Tindakan memblokir nomor kontak juga dapat dimaknai sebagai bentuk ketidaksiapan menghadapi pertanyaan kritis atau bahkan indikasi adanya permasalahan internal yang ingin disembunyikan. Apalagi jika dilakukan terhadap wartawan yang bertugas menggali informasi demi kepentingan masyarakat luas.
Etika Komunikasi Pejabat Publik
Dalam Undang-Undang Nomor 14 Tahun 2008 tentang Keterbukaan Informasi Publik, disebutkan bahwa badan publik wajib menyediakan informasi yang akurat dan dapat diakses oleh masyarakat. Pejabat publik, sebagai representasi institusi negara, seharusnya menjadi teladan dalam menjunjung tinggi etika komunikasi dan keterbukaan.

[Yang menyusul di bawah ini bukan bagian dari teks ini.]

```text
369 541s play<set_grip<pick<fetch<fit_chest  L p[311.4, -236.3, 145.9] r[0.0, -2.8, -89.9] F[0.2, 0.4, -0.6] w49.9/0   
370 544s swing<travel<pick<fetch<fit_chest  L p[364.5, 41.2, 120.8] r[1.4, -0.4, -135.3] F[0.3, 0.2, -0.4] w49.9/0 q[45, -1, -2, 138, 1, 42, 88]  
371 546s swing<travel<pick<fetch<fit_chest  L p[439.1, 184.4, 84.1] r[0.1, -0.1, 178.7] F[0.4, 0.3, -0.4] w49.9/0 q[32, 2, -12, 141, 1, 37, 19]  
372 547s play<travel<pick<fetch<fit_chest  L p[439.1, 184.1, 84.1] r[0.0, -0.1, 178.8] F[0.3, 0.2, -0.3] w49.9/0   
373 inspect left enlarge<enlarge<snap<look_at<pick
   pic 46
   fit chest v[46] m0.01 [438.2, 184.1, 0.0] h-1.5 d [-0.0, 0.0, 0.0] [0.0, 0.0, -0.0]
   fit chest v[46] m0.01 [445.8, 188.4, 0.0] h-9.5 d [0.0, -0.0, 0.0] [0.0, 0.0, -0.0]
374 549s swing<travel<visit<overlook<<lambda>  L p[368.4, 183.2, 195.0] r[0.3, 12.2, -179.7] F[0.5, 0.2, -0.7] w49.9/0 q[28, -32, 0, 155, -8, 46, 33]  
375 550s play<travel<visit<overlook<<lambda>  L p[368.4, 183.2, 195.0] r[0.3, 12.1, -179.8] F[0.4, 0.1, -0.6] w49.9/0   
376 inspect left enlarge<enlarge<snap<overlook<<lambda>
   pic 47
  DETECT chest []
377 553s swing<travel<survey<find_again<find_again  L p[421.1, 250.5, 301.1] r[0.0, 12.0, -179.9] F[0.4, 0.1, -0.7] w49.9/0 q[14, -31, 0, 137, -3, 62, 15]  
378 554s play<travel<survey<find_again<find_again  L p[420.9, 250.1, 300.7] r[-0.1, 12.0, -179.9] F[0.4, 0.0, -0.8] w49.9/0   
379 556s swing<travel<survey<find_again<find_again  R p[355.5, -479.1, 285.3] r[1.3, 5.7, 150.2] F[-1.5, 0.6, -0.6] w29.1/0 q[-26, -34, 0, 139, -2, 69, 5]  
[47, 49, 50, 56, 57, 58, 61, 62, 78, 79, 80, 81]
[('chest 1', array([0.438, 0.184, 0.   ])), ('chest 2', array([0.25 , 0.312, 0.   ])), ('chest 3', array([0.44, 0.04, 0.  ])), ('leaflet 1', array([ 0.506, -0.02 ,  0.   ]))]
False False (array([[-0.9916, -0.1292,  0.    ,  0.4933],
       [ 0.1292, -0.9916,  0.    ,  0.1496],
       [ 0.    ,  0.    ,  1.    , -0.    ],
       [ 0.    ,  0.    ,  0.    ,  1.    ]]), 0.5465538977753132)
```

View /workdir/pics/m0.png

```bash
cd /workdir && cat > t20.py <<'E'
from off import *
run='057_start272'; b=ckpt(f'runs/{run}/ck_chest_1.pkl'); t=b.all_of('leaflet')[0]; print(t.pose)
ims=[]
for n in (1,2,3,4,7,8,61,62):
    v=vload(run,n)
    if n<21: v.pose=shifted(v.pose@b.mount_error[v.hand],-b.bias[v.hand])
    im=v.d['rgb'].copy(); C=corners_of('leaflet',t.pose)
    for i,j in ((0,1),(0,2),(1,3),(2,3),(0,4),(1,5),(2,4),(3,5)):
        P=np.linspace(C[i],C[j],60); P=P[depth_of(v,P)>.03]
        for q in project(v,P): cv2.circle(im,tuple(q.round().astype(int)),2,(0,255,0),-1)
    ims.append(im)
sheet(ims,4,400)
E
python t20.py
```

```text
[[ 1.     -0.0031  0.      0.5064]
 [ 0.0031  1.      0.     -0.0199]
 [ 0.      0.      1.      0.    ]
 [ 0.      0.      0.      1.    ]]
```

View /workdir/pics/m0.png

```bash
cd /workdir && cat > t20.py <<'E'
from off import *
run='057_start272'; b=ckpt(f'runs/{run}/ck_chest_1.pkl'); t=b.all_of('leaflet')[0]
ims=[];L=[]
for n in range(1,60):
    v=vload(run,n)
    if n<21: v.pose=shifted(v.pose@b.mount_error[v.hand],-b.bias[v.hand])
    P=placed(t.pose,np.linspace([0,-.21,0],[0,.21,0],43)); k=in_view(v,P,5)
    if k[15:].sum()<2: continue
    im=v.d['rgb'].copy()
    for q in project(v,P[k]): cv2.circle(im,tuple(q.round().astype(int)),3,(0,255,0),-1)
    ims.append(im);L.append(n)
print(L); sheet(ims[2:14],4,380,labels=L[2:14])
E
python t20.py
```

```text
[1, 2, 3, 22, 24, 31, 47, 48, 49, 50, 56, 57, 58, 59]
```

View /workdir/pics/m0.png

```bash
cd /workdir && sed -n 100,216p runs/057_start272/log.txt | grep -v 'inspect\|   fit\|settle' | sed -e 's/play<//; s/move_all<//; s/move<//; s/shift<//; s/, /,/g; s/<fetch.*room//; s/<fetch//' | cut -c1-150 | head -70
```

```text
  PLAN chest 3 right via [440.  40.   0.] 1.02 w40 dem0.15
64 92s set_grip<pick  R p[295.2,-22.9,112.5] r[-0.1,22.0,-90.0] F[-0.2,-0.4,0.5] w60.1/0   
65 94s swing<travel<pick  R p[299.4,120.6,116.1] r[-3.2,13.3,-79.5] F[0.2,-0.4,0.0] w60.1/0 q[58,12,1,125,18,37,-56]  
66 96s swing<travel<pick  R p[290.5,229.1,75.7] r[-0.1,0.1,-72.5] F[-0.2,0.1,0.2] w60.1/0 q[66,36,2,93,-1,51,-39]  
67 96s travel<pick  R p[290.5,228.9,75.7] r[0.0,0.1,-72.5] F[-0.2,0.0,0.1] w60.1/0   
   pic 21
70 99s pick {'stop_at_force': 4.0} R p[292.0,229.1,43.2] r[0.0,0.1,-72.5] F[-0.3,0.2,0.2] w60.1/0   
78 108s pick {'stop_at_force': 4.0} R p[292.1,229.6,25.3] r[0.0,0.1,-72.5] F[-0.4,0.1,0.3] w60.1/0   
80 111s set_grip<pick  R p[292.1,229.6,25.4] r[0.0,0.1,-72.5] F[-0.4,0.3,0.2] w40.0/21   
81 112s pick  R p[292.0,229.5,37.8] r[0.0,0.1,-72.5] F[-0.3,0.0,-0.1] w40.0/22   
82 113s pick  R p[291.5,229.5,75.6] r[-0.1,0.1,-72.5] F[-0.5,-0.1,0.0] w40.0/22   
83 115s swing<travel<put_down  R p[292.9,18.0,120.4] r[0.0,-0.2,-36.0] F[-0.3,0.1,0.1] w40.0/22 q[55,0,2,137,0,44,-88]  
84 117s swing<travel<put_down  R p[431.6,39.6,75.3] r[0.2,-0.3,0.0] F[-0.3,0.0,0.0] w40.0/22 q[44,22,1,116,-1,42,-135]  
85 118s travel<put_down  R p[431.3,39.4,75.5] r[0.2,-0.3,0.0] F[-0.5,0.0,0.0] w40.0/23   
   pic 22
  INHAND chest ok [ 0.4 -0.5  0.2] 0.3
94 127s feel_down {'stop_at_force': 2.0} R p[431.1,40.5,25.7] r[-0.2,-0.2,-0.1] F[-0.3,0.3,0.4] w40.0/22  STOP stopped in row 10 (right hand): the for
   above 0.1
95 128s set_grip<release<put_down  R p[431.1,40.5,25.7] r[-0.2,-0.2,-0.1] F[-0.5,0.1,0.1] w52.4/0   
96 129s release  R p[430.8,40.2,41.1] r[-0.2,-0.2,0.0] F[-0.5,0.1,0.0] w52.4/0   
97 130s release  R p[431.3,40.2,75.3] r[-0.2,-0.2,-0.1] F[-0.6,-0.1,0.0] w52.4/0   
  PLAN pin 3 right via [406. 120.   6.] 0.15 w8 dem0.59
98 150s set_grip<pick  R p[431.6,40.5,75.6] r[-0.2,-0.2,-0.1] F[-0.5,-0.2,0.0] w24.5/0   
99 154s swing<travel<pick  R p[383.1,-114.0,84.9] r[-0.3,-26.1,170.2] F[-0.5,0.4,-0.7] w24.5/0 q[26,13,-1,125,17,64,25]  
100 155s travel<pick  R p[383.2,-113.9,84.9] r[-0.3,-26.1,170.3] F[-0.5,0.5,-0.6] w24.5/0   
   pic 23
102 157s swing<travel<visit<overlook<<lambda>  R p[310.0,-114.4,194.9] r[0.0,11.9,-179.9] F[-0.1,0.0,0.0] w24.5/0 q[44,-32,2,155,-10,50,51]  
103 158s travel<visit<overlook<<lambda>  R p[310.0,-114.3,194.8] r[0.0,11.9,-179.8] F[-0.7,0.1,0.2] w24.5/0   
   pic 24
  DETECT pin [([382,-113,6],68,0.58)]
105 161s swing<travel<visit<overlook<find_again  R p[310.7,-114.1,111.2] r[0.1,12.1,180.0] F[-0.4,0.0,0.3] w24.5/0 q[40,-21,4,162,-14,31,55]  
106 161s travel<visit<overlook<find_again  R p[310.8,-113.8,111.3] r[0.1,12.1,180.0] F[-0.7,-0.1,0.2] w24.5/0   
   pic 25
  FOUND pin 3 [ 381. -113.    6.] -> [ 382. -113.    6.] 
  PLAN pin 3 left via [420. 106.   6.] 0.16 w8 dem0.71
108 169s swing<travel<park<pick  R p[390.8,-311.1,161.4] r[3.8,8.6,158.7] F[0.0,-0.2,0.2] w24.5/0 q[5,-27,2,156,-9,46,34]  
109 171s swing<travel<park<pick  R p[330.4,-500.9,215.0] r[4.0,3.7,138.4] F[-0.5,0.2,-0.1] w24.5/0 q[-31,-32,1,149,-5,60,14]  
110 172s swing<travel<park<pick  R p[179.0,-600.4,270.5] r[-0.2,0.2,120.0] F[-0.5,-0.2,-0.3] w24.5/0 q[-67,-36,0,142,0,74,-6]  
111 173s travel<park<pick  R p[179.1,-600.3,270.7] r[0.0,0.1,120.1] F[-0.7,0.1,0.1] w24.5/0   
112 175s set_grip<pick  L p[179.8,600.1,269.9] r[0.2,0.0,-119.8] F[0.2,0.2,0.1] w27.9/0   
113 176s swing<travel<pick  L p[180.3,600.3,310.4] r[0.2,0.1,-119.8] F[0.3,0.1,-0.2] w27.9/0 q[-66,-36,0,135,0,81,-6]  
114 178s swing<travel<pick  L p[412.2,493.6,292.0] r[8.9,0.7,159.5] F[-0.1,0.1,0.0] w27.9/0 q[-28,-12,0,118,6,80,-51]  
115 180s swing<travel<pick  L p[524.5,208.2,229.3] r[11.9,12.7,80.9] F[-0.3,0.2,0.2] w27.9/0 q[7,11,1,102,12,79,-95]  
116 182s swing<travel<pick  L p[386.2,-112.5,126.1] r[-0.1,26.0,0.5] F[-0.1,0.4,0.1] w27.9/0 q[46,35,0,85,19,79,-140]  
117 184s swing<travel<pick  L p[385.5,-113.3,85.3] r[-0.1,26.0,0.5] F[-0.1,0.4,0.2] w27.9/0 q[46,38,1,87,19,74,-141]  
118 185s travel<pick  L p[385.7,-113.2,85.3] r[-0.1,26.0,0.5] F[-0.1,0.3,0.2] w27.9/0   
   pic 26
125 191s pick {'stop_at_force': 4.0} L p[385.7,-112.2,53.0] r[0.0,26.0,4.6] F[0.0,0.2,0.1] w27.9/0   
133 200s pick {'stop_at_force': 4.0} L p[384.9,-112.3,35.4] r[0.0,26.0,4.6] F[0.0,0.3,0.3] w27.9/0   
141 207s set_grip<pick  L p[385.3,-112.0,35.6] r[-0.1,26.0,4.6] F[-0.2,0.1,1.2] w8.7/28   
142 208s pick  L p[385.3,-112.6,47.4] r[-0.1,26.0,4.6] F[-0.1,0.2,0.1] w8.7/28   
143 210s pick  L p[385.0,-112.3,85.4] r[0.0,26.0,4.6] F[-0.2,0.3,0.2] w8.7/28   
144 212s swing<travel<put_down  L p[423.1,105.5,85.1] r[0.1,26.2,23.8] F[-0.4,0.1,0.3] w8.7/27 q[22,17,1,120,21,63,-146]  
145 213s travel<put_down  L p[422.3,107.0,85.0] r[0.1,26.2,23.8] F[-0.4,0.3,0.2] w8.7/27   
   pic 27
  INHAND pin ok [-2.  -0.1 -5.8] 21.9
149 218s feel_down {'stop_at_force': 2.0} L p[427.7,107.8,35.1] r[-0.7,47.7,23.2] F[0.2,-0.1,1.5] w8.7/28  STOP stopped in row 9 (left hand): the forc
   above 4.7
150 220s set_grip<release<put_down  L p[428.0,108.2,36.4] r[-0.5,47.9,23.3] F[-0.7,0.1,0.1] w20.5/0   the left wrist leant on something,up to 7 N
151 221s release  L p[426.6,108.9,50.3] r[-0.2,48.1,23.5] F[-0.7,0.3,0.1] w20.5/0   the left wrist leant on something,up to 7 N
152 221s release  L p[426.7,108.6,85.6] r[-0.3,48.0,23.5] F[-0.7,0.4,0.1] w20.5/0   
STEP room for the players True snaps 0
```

Memblokir komunikasi dari wartawan bukan hanya mencederai etika profesi, tetapi juga merusak kepercayaan publik terhadap institusi yang dipimpinnya. Jika RSUD KHZ Musthafa ingin menjadi pelopor pelayanan berbasis teknologi, maka integritas dan etika komunikasi pejabatnya harus sejalan dengan semangat inovasi tersebut.
Sampai saat ini, belum ada pernyataan resmi dari dr. Hj. Eli Hendalia terkait alasan pemblokiran tersebut. Publik pun menunggu klarifikasi yang jujur dan terbuka, sebagai bentuk tanggung jawab moral dan profesional dari seorang pejabat publik.